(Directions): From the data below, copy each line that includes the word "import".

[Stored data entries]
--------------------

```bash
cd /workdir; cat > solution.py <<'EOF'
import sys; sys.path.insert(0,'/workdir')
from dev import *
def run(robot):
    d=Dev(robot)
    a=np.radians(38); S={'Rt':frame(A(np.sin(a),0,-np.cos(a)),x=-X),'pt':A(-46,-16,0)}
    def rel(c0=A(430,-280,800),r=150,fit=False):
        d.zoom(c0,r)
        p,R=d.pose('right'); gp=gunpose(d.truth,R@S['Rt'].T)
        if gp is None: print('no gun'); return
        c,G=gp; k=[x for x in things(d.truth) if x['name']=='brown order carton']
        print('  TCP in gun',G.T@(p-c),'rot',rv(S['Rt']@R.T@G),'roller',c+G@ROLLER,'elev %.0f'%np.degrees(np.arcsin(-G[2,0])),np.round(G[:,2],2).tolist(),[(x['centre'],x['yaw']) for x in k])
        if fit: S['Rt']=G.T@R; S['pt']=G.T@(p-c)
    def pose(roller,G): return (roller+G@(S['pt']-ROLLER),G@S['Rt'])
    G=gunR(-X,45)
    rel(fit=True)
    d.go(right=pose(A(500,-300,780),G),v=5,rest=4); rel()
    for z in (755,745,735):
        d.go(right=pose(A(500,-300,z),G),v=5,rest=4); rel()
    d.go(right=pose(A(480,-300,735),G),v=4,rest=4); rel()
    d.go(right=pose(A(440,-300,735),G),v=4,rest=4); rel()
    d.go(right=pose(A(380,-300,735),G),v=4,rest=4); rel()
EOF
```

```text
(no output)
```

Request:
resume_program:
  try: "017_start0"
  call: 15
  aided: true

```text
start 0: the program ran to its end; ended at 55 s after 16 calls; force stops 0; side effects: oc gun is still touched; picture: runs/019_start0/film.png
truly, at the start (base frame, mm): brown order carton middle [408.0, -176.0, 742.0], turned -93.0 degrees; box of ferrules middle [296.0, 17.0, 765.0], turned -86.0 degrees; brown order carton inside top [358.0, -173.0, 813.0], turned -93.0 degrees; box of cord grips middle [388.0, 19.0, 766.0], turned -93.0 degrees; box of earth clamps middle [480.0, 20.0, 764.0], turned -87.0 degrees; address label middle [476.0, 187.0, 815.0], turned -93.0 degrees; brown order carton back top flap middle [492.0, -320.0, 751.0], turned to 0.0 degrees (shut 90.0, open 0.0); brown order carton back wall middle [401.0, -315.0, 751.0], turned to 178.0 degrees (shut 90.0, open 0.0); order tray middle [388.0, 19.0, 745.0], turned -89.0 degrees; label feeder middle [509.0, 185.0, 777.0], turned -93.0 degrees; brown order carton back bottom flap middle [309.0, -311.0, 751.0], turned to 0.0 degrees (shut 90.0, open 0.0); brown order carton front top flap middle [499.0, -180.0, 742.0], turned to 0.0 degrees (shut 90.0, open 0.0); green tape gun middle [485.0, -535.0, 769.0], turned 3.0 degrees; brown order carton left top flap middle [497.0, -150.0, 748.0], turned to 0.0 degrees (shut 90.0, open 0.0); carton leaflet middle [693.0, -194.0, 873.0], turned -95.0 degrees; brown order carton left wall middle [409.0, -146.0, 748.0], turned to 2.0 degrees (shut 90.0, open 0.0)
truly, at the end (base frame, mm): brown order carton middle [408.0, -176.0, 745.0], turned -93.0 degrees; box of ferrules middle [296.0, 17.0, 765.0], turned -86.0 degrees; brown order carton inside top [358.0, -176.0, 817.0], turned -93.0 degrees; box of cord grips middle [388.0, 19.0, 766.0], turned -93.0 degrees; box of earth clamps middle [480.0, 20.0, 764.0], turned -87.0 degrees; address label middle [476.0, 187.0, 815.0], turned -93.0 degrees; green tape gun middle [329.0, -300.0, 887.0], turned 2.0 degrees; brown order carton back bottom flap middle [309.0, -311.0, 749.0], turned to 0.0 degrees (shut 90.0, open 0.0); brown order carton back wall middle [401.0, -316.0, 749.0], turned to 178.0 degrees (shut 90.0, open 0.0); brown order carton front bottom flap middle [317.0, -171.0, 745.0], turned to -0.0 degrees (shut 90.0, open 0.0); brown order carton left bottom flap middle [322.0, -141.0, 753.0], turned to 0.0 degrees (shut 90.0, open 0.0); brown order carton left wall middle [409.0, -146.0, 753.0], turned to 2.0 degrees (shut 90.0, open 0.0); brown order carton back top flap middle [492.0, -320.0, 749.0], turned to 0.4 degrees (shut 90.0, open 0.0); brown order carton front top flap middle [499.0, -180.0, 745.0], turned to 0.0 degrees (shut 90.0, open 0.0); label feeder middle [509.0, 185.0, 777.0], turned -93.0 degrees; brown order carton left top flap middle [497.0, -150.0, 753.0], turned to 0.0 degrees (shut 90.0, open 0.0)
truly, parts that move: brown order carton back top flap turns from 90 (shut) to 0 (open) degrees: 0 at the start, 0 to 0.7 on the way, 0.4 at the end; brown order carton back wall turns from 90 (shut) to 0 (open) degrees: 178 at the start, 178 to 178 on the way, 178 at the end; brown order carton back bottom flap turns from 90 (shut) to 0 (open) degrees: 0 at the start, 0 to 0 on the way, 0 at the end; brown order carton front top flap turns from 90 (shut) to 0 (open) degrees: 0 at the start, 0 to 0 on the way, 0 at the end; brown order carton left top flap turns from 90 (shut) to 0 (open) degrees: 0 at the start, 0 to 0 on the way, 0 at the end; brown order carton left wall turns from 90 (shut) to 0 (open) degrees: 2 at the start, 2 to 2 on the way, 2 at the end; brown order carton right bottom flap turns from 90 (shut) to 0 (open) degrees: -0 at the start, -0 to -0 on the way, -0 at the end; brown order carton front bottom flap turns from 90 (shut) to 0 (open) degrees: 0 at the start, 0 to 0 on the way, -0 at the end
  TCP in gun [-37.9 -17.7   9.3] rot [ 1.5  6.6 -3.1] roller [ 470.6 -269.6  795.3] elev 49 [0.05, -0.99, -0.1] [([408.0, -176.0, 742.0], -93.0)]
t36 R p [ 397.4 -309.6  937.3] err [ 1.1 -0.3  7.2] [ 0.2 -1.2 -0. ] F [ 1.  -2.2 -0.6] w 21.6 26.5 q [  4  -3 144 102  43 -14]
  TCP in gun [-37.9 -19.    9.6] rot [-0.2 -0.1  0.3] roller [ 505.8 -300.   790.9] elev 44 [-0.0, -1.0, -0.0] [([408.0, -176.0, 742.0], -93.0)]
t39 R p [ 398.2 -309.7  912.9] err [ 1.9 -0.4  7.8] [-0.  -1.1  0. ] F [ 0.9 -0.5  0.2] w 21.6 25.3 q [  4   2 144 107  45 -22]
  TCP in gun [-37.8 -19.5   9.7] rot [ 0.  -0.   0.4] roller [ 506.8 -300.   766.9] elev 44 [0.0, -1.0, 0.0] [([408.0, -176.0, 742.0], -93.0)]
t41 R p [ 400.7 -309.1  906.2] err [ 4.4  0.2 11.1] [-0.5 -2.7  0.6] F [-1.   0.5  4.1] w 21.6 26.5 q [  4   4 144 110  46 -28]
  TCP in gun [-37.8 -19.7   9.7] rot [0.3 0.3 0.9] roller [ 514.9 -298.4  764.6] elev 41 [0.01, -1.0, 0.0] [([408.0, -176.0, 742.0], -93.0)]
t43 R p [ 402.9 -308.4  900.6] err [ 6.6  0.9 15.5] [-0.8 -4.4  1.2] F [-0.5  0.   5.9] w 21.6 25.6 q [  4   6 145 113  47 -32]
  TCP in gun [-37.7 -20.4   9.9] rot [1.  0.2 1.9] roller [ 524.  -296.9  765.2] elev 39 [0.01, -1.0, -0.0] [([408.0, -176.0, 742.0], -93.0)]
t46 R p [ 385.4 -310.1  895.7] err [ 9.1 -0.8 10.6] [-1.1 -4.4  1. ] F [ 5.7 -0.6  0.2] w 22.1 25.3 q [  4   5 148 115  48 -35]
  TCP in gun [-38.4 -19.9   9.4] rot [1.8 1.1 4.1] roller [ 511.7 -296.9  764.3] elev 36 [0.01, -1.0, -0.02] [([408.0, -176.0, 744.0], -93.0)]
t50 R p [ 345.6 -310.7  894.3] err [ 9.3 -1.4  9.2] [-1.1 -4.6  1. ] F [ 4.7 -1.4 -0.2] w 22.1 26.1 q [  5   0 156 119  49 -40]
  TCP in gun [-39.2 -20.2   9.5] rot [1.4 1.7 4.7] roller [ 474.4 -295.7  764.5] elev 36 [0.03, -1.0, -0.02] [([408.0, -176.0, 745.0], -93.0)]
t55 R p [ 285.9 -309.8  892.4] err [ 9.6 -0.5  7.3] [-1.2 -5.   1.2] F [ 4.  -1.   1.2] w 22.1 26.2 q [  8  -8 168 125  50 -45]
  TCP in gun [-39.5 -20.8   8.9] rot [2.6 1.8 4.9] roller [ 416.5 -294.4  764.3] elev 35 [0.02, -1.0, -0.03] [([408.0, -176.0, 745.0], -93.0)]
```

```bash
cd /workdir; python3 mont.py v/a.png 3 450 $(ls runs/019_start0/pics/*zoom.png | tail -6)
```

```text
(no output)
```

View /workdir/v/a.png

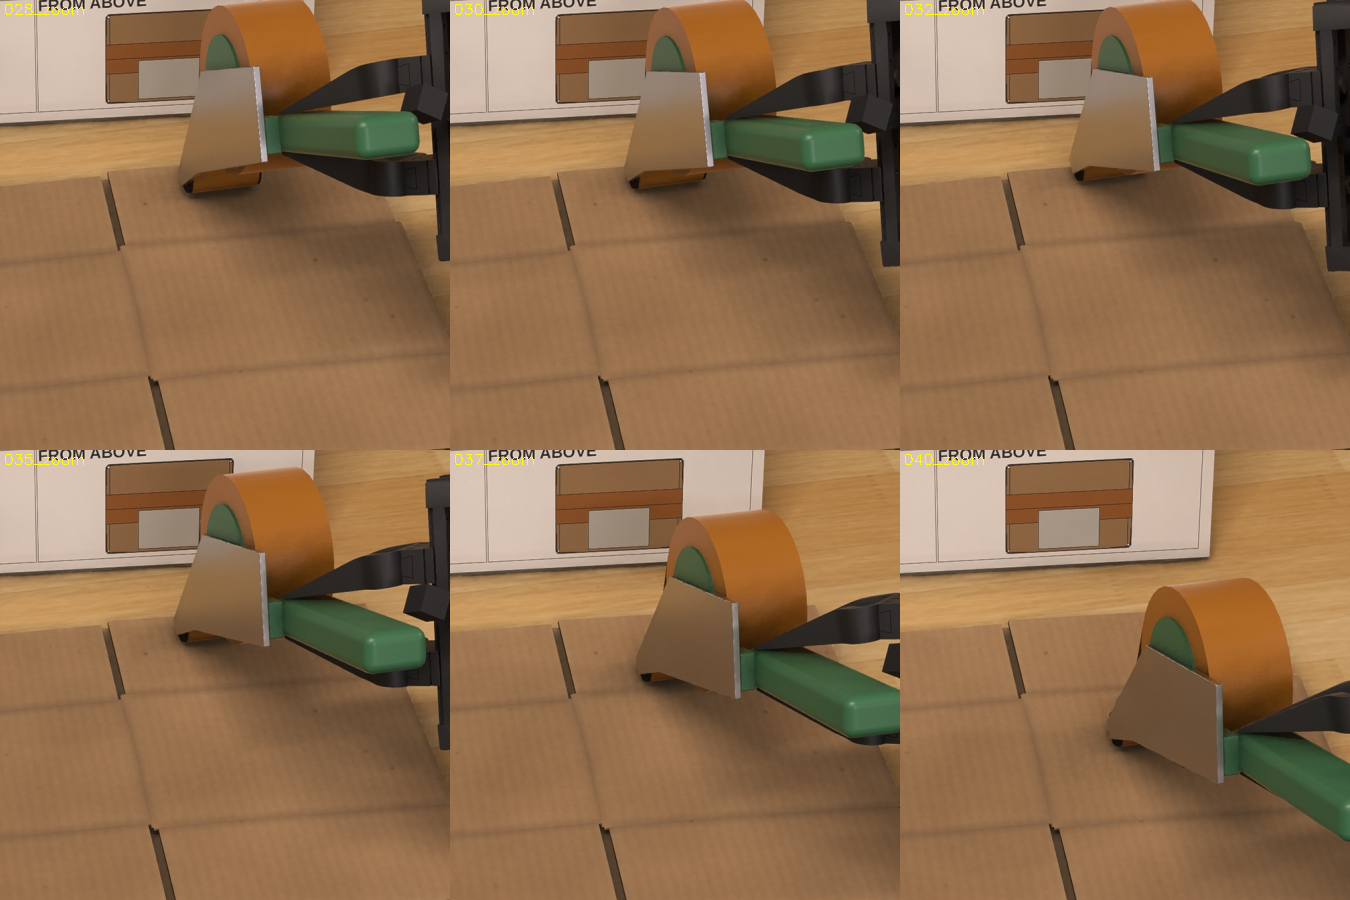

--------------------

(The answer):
import sys; sys.path.insert(0,'/workdir')
from dev import *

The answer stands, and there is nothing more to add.